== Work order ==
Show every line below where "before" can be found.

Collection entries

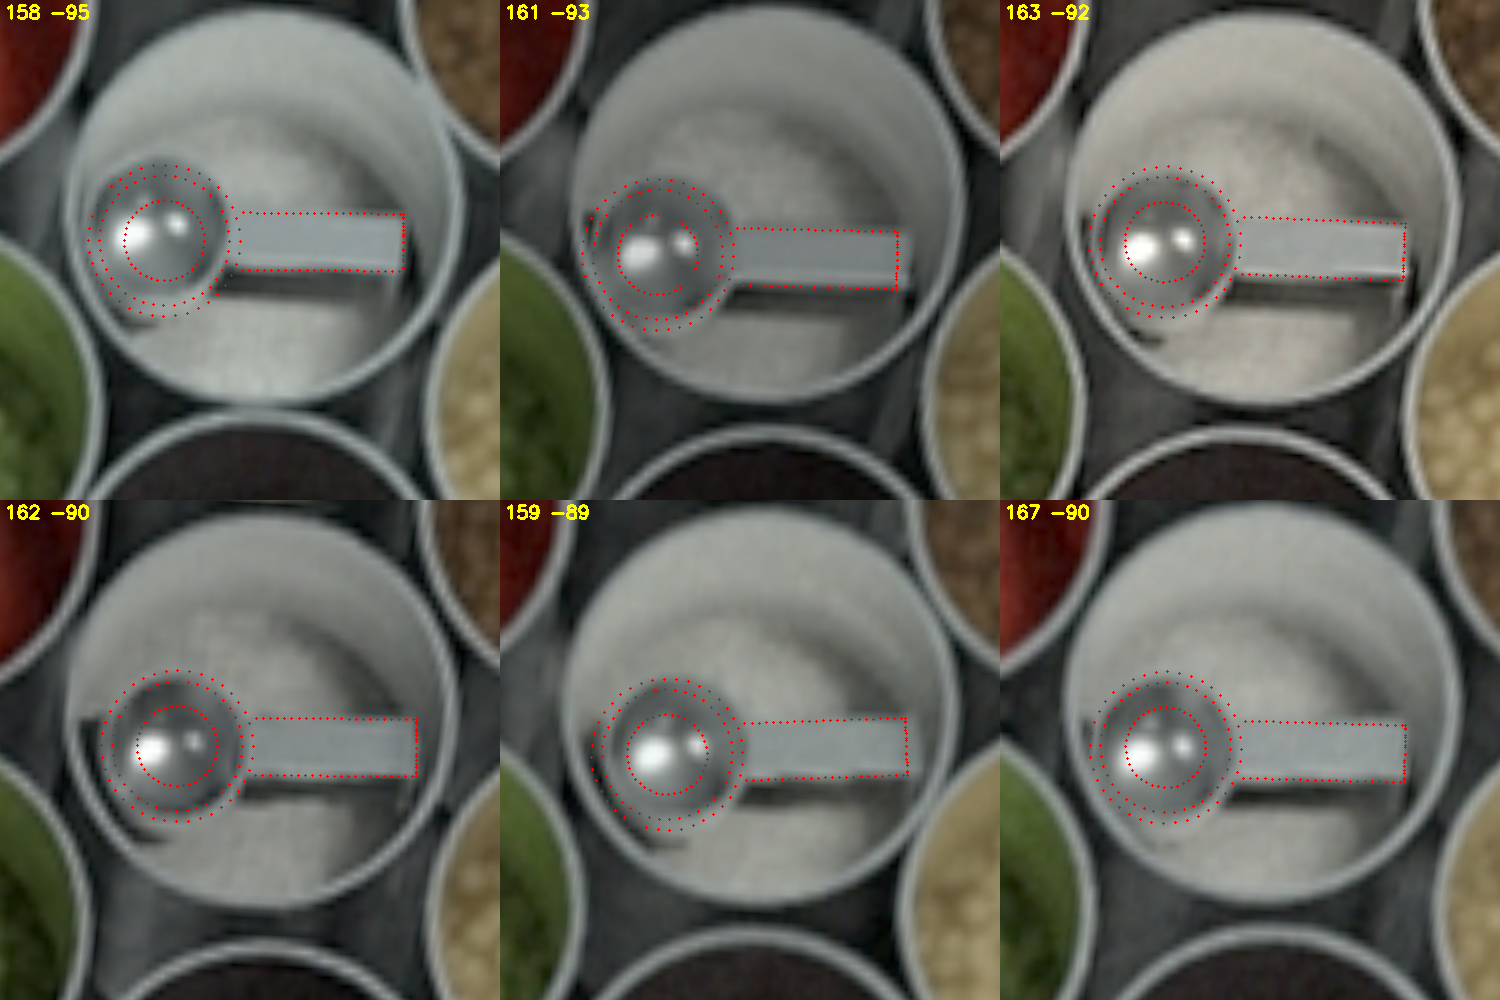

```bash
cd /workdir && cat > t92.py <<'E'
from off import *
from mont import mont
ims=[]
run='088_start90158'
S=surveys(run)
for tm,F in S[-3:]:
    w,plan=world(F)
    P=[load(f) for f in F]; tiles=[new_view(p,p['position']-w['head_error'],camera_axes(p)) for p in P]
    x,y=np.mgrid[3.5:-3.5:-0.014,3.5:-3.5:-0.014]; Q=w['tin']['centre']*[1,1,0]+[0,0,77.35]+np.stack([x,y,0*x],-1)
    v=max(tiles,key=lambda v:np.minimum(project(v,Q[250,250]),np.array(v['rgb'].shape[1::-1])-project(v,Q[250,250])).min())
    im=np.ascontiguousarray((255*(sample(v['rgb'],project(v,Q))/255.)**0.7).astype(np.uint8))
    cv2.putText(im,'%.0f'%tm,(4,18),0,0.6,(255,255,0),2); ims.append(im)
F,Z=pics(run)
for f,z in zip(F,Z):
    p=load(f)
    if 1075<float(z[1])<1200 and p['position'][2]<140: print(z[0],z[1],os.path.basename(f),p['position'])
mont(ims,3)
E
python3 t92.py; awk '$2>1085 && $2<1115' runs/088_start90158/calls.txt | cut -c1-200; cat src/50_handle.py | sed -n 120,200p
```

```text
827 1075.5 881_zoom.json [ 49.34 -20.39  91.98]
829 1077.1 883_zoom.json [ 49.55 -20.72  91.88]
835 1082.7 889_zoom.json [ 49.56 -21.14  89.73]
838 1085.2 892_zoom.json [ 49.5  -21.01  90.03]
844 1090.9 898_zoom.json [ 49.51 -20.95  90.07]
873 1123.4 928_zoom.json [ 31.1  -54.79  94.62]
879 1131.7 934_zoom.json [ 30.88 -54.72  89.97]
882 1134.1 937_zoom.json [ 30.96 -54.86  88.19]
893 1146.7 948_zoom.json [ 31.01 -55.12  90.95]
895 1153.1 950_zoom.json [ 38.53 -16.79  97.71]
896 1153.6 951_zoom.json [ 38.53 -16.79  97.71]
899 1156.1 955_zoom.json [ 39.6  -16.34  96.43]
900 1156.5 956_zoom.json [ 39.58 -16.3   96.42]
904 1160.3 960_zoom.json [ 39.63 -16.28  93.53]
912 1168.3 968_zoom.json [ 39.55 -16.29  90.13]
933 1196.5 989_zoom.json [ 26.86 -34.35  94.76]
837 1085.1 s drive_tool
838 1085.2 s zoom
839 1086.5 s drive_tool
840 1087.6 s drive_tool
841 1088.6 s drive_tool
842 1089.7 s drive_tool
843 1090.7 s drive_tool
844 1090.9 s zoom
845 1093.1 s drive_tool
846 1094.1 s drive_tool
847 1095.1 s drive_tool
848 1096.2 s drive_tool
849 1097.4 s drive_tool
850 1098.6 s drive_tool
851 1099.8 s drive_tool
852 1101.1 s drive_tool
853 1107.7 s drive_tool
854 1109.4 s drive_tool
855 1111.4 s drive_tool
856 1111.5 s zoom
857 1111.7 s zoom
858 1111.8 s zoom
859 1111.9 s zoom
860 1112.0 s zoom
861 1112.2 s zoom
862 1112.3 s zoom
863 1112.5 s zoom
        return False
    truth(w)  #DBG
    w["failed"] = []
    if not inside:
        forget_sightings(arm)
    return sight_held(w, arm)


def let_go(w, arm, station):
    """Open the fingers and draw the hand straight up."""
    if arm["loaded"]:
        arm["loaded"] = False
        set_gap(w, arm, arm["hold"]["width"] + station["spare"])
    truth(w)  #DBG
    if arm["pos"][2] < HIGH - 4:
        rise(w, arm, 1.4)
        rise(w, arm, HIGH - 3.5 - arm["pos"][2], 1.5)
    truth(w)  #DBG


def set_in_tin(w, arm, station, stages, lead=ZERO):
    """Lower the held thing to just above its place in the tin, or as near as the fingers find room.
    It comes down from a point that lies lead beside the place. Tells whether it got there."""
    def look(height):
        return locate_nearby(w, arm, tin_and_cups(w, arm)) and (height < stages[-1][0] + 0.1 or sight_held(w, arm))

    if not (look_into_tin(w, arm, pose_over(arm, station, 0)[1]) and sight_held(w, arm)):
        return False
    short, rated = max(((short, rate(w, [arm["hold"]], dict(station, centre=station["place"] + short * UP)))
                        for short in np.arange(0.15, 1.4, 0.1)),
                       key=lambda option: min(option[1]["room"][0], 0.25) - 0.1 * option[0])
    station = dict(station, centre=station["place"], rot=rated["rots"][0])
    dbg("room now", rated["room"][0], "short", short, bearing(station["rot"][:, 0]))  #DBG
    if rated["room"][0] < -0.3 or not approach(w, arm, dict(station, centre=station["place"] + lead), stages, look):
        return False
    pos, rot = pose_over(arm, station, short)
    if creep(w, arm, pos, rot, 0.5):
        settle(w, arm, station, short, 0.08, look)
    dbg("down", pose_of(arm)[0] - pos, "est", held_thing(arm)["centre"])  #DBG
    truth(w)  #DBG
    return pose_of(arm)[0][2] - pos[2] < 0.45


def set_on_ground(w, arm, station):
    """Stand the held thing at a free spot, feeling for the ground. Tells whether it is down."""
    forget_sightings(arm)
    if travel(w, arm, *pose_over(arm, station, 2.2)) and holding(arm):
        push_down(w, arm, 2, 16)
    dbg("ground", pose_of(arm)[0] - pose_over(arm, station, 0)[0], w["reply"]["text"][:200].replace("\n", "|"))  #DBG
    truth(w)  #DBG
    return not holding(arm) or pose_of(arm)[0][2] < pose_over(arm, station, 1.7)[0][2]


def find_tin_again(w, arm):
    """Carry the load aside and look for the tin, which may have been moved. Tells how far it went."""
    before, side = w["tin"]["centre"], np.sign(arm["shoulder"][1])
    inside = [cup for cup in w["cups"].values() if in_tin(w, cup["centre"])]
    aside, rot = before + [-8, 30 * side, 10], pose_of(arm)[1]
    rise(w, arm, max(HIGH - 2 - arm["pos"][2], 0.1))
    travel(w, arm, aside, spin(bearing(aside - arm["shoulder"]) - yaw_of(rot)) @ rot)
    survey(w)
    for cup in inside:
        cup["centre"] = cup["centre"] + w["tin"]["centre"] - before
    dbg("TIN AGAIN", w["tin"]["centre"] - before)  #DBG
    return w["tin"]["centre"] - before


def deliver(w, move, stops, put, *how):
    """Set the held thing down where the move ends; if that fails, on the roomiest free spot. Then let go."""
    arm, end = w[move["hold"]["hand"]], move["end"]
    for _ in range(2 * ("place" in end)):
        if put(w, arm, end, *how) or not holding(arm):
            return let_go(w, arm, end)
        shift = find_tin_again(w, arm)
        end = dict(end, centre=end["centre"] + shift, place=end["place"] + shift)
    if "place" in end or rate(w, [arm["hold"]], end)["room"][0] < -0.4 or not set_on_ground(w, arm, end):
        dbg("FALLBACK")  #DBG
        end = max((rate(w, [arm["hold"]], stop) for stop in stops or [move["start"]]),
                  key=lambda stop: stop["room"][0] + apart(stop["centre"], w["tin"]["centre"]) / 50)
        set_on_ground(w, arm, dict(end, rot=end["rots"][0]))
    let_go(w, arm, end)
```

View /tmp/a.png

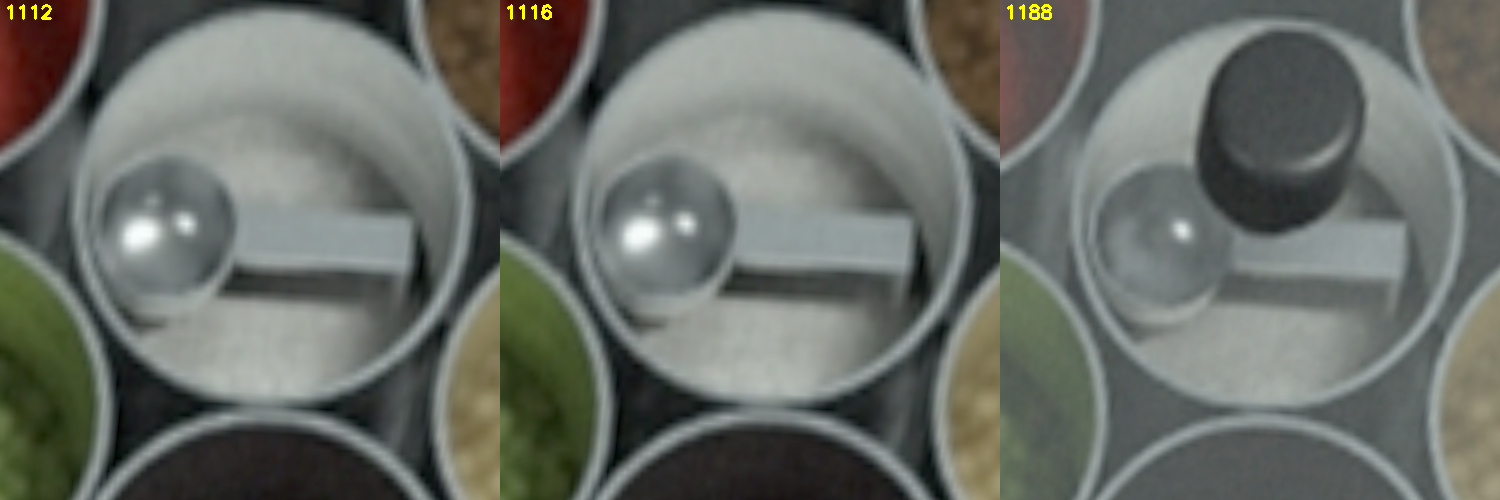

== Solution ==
    before, side = w["tin"]["centre"], np.sign(arm["shoulder"][1])
    aside, rot = before + [-8, 30 * side, 10], pose_of(arm)[1]
        cup["centre"] = cup["centre"] + w["tin"]["centre"] - before
    dbg("TIN AGAIN", w["tin"]["centre"] - before)  #DBG
    return w["tin"]["centre"] - before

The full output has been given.